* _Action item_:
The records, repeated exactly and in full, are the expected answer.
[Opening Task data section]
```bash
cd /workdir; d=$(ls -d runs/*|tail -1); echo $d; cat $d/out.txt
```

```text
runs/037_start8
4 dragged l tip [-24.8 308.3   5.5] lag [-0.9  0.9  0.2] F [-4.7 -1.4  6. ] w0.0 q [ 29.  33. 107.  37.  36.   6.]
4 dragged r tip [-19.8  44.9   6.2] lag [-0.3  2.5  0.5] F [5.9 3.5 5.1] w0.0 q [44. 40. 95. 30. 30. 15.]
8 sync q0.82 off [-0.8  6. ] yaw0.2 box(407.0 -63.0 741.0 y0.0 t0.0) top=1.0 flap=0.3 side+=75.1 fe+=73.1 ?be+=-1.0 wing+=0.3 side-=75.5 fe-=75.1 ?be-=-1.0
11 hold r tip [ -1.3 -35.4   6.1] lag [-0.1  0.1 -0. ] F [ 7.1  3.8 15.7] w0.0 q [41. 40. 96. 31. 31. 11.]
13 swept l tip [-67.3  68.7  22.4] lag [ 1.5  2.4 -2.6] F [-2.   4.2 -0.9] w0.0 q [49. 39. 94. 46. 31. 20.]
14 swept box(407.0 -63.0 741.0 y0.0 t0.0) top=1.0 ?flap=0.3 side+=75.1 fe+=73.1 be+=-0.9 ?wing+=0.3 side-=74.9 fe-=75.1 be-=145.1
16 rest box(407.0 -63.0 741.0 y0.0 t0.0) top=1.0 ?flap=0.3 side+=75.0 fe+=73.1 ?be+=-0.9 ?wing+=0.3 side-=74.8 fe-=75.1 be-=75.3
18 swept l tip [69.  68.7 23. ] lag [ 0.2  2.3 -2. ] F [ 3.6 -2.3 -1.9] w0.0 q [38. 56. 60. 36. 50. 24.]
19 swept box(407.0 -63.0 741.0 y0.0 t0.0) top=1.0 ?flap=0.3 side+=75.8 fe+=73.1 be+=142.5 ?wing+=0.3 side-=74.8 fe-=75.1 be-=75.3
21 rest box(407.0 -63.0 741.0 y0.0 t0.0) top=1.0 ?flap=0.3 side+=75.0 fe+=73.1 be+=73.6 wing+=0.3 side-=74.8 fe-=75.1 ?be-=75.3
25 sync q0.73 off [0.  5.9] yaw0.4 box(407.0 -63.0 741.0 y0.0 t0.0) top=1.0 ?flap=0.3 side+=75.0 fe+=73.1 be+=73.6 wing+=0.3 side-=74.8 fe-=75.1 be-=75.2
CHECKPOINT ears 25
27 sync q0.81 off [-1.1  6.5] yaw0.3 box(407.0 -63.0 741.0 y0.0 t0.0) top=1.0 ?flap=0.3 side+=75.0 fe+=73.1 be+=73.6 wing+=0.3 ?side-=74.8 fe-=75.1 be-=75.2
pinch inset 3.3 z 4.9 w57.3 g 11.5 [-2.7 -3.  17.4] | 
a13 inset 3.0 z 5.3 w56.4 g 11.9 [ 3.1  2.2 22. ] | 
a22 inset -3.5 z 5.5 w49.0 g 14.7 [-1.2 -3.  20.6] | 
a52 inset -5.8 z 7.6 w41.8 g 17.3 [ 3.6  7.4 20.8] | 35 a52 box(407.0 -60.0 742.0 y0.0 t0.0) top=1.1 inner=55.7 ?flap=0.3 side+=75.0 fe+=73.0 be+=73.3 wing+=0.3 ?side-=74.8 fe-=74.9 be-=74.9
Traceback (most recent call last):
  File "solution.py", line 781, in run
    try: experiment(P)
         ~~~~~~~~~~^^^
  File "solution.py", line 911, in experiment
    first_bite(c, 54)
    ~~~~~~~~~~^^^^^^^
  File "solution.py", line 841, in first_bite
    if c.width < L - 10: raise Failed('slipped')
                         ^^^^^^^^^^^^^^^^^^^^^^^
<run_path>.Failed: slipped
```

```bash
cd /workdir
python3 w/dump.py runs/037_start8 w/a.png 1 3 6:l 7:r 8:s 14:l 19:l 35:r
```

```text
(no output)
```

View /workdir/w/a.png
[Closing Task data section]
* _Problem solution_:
```bash
cd /workdir; d=$(ls -d runs/*|tail -1); echo $d; cat $d/out.txt
```

```text
runs/037_start8
4 dragged l tip [-24.8 308.3   5.5] lag [-0.9  0.9  0.2] F [-4.7 -1.4  6. ] w0.0 q [ 29.  33. 107.  37.  36.   6.]
4 dragged r tip [-19.8  44.9   6.2] lag [-0.3  2.5  0.5] F [5.9 3.5 5.1] w0.0 q [44. 40. 95. 30. 30. 15.]
8 sync q0.82 off [-0.8  6. ] yaw0.2 box(407.0 -63.0 741.0 y0.0 t0.0) top=1.0 flap=0.3 side+=75.1 fe+=73.1 ?be+=-1.0 wing+=0.3 side-=75.5 fe-=75.1 ?be-=-1.0
11 hold r tip [ -1.3 -35.4   6.1] lag [-0.1  0.1 -0. ] F [ 7.1  3.8 15.7] w0.0 q [41. 40. 96. 31. 31. 11.]
13 swept l tip [-67.3  68.7  22.4] lag [ 1.5  2.4 -2.6] F [-2.   4.2 -0.9] w0.0 q [49. 39. 94. 46. 31. 20.]
14 swept box(407.0 -63.0 741.0 y0.0 t0.0) top=1.0 ?flap=0.3 side+=75.1 fe+=73.1 be+=-0.9 ?wing+=0.3 side-=74.9 fe-=75.1 be-=145.1
16 rest box(407.0 -63.0 741.0 y0.0 t0.0) top=1.0 ?flap=0.3 side+=75.0 fe+=73.1 ?be+=-0.9 ?wing+=0.3 side-=74.8 fe-=75.1 be-=75.3
18 swept l tip [69.  68.7 23. ] lag [ 0.2  2.3 -2. ] F [ 3.6 -2.3 -1.9] w0.0 q [38. 56. 60. 36. 50. 24.]
19 swept box(407.0 -63.0 741.0 y0.0 t0.0) top=1.0 ?flap=0.3 side+=75.8 fe+=73.1 be+=142.5 ?wing+=0.3 side-=74.8 fe-=75.1 be-=75.3
21 rest box(407.0 -63.0 741.0 y0.0 t0.0) top=1.0 ?flap=0.3 side+=75.0 fe+=73.1 be+=73.6 wing+=0.3 side-=74.8 fe-=75.1 ?be-=75.3
25 sync q0.73 off [0.  5.9] yaw0.4 box(407.0 -63.0 741.0 y0.0 t0.0) top=1.0 ?flap=0.3 side+=75.0 fe+=73.1 be+=73.6 wing+=0.3 side-=74.8 fe-=75.1 be-=75.2
CHECKPOINT ears 25
27 sync q0.81 off [-1.1  6.5] yaw0.3 box(407.0 -63.0 741.0 y0.0 t0.0) top=1.0 ?flap=0.3 side+=75.0 fe+=73.1 be+=73.6 wing+=0.3 ?side-=74.8 fe-=75.1 be-=75.2
pinch inset 3.3 z 4.9 w57.3 g 11.5 [-2.7 -3.  17.4] | 
a13 inset 3.0 z 5.3 w56.4 g 11.9 [ 3.1  2.2 22. ] | 
a22 inset -3.5 z 5.5 w49.0 g 14.7 [-1.2 -3.  20.6] | 
a52 inset -5.8 z 7.6 w41.8 g 17.3 [ 3.6  7.4 20.8] | 35 a52 box(407.0 -60.0 742.0 y0.0 t0.0) top=1.1 inner=55.7 ?flap=0.3 side+=75.0 fe+=73.0 be+=73.3 wing+=0.3 ?side-=74.8 fe-=74.9 be-=74.9
Traceback (most recent call last):
  File "solution.py", line 781, in run
    try: experiment(P)
         ~~~~~~~~~~^^^
  File "solution.py", line 911, in experiment
    first_bite(c, 54)
    ~~~~~~~~~~^^^^^^^
  File "solution.py", line 841, in first_bite
    if c.width < L - 10: raise Failed('slipped')
                         ^^^^^^^^^^^^^^^^^^^^^^^
<run_path>.Failed: slipped
```

```bash
cd /workdir
python3 w/dump.py runs/037_start8 w/a.png 1 3 6:l 7:r 8:s 14:l 19:l 35:r
```

```text
(no output)
```

View /workdir/w/a.png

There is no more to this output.